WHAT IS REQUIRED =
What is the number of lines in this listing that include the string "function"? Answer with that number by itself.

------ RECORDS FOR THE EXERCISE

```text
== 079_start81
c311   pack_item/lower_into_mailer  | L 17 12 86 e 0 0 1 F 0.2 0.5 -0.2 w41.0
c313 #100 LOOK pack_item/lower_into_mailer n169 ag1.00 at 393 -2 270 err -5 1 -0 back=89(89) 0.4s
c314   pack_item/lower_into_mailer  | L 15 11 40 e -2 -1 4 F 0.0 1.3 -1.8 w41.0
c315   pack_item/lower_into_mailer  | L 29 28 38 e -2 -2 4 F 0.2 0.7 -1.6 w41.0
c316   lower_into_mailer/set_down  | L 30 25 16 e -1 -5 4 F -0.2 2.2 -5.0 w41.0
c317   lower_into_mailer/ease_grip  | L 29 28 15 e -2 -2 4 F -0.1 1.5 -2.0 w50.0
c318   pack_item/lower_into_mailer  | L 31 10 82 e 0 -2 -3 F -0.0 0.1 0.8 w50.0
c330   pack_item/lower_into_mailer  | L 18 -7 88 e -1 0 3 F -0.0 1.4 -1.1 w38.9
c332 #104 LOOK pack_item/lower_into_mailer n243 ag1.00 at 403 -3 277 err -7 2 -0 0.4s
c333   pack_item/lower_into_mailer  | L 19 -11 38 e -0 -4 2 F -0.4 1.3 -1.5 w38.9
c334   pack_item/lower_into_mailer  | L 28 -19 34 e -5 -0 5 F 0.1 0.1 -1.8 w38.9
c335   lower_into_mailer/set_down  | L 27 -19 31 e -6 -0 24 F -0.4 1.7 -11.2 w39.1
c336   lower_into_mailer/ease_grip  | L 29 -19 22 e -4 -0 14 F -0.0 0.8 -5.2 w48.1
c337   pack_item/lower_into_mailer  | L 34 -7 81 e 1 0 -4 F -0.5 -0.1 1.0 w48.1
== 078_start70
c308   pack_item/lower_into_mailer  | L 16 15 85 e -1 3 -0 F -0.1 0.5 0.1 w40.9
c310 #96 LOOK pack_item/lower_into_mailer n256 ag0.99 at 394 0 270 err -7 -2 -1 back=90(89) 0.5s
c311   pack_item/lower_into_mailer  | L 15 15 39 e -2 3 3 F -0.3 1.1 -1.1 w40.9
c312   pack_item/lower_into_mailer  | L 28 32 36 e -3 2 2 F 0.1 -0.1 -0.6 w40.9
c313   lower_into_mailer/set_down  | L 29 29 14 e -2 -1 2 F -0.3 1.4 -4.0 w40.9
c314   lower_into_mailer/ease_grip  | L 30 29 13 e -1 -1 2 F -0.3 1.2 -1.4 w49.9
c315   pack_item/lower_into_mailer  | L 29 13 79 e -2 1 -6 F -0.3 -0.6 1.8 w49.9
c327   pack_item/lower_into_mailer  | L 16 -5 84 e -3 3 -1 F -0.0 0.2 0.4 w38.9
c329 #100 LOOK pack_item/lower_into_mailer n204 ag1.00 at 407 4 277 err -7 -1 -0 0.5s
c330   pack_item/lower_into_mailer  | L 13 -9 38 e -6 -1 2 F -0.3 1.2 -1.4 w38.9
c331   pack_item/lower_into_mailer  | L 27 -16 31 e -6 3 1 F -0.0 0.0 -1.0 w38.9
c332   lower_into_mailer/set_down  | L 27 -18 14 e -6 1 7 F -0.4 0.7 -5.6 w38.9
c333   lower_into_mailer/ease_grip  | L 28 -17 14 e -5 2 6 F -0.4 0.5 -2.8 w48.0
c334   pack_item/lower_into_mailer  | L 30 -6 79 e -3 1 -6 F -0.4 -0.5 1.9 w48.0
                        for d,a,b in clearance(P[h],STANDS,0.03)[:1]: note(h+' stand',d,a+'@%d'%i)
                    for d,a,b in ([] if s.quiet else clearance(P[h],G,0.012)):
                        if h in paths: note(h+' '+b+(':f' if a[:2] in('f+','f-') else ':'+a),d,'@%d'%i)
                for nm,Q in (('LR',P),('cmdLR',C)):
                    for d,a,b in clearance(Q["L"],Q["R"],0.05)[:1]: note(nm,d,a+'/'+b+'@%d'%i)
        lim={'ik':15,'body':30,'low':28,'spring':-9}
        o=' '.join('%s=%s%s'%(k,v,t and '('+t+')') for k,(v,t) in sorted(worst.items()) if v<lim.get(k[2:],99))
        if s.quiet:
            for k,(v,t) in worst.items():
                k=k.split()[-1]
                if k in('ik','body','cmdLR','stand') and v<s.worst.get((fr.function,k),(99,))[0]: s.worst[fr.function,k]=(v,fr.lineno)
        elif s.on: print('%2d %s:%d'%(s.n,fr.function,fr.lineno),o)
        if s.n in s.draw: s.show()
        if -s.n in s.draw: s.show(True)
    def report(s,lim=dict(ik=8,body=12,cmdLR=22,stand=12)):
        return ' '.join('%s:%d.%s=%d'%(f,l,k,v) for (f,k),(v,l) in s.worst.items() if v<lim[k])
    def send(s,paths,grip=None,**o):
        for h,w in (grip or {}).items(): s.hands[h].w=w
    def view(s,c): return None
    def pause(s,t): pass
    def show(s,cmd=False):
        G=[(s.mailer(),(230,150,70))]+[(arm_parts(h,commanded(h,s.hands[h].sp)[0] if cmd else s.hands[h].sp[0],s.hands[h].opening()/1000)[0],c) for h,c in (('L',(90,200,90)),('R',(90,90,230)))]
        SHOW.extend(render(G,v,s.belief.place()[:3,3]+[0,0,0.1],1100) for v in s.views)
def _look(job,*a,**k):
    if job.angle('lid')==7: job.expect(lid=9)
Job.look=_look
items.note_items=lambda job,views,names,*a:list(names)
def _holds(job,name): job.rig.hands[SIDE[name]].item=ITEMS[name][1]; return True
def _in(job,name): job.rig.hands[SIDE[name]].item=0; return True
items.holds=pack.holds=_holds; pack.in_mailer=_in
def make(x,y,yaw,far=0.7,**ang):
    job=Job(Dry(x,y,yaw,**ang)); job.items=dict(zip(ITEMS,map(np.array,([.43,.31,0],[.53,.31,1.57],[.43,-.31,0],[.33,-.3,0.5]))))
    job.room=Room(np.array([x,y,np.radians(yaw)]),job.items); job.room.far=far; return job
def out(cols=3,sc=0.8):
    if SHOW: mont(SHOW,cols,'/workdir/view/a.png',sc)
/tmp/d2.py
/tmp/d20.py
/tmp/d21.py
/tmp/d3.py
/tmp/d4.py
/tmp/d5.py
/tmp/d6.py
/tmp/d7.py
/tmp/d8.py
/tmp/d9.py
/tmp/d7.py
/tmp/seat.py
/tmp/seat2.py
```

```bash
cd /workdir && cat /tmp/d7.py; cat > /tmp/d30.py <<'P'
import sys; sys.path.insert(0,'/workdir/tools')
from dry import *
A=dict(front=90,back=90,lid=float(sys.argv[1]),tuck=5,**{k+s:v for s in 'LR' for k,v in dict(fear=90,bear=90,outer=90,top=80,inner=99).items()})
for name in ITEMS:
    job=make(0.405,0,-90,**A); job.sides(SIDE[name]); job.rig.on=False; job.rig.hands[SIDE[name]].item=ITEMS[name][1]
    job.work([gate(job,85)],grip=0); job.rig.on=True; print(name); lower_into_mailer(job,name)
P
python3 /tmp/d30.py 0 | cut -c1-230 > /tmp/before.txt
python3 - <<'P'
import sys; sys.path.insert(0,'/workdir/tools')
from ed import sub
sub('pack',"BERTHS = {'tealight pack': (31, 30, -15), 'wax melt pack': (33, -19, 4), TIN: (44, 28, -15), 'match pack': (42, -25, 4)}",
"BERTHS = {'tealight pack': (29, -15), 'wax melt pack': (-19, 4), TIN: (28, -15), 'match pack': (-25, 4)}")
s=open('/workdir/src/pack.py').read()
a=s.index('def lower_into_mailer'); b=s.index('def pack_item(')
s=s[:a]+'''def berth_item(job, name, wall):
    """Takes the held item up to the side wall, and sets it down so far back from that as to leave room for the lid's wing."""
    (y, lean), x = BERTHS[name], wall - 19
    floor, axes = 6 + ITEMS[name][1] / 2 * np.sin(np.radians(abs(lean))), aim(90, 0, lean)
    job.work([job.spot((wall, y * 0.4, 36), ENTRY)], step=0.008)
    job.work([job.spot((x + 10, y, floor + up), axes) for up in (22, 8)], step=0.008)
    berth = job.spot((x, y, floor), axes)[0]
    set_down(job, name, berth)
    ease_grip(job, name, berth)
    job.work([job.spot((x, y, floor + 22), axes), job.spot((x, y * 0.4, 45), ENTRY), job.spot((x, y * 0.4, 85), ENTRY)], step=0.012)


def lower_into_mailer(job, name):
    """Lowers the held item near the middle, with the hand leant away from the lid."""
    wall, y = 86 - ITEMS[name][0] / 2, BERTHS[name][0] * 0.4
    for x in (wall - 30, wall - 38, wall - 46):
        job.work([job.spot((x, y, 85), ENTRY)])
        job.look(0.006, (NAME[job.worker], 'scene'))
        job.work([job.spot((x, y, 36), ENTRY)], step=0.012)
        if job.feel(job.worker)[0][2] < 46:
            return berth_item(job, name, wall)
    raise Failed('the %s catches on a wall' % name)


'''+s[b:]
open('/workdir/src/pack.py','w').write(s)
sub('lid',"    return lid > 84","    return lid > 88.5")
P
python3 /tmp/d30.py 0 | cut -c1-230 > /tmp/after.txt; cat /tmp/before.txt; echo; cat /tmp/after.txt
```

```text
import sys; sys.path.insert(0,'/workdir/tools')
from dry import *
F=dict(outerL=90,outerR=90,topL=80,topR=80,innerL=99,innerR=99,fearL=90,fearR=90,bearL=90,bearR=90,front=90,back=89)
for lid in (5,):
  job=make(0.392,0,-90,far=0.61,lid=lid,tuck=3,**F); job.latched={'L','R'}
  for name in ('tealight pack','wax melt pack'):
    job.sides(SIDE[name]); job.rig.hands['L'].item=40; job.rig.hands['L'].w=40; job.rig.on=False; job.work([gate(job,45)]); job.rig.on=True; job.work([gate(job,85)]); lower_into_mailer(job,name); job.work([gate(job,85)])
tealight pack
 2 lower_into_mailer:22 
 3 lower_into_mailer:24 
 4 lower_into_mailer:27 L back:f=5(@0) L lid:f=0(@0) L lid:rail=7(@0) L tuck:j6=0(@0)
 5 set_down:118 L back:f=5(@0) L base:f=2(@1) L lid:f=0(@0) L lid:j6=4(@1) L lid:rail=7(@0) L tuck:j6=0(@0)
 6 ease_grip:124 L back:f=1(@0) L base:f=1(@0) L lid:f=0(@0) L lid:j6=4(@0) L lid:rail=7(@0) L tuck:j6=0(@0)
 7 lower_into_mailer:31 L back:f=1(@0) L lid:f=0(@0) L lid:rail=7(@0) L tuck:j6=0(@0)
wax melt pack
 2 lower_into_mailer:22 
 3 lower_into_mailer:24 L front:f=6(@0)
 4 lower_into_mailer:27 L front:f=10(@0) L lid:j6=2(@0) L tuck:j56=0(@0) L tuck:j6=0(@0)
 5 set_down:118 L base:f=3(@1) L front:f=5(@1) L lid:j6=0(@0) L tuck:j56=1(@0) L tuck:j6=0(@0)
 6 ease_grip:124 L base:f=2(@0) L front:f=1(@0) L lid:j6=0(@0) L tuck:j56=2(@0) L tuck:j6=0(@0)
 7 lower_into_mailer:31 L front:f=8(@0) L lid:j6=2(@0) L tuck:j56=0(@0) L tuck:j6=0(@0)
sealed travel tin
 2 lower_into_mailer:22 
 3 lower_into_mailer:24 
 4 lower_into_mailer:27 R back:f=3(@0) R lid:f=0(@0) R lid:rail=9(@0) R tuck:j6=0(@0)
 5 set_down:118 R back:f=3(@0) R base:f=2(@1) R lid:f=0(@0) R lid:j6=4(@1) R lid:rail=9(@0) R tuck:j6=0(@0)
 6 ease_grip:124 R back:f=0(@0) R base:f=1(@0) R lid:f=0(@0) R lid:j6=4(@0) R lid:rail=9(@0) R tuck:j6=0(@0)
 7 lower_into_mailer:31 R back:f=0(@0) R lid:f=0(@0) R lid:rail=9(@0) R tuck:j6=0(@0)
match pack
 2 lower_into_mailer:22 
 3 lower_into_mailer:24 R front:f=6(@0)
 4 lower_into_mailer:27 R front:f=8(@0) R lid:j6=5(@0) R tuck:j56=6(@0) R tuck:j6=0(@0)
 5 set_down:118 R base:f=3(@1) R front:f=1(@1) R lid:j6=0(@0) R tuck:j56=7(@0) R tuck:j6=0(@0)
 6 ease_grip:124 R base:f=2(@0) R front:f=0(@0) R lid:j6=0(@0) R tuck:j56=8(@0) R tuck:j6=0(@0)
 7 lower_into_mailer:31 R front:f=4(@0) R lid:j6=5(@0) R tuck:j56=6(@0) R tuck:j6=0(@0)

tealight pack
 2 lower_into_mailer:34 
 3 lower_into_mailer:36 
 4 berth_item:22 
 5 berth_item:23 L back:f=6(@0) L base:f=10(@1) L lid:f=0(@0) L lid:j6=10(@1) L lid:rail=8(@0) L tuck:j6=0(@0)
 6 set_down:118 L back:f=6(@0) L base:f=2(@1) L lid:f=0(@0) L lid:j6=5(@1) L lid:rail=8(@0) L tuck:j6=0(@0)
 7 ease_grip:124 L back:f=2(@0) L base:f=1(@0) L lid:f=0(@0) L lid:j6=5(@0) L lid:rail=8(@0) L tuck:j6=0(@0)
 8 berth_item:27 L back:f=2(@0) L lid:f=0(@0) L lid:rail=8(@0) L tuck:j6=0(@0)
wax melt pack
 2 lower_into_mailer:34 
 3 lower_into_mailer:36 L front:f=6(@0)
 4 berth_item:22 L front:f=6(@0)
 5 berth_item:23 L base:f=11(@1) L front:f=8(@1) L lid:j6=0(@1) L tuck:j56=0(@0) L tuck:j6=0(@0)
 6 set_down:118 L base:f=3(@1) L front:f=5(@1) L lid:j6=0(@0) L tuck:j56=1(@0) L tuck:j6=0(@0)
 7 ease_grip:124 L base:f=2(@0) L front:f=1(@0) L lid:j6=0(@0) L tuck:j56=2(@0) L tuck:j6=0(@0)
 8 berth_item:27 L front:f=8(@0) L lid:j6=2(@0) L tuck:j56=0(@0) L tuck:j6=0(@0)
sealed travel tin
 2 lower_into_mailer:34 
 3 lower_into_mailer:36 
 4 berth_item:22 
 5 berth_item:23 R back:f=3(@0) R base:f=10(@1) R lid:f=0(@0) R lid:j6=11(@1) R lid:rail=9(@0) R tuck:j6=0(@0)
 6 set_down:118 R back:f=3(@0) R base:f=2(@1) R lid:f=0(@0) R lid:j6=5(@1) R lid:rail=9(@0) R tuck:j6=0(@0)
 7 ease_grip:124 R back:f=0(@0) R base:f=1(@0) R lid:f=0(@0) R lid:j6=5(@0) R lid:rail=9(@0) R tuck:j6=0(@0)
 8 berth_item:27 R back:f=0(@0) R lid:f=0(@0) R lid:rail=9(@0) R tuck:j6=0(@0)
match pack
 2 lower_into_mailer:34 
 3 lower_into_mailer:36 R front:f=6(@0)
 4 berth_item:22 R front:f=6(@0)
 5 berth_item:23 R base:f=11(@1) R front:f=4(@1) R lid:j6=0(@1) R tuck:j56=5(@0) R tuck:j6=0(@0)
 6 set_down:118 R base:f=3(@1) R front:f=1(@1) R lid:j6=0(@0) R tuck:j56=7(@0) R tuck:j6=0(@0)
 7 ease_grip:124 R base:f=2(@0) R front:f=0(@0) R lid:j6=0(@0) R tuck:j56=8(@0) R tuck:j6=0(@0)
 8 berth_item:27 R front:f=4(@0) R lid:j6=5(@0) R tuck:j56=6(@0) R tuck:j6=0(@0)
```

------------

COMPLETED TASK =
2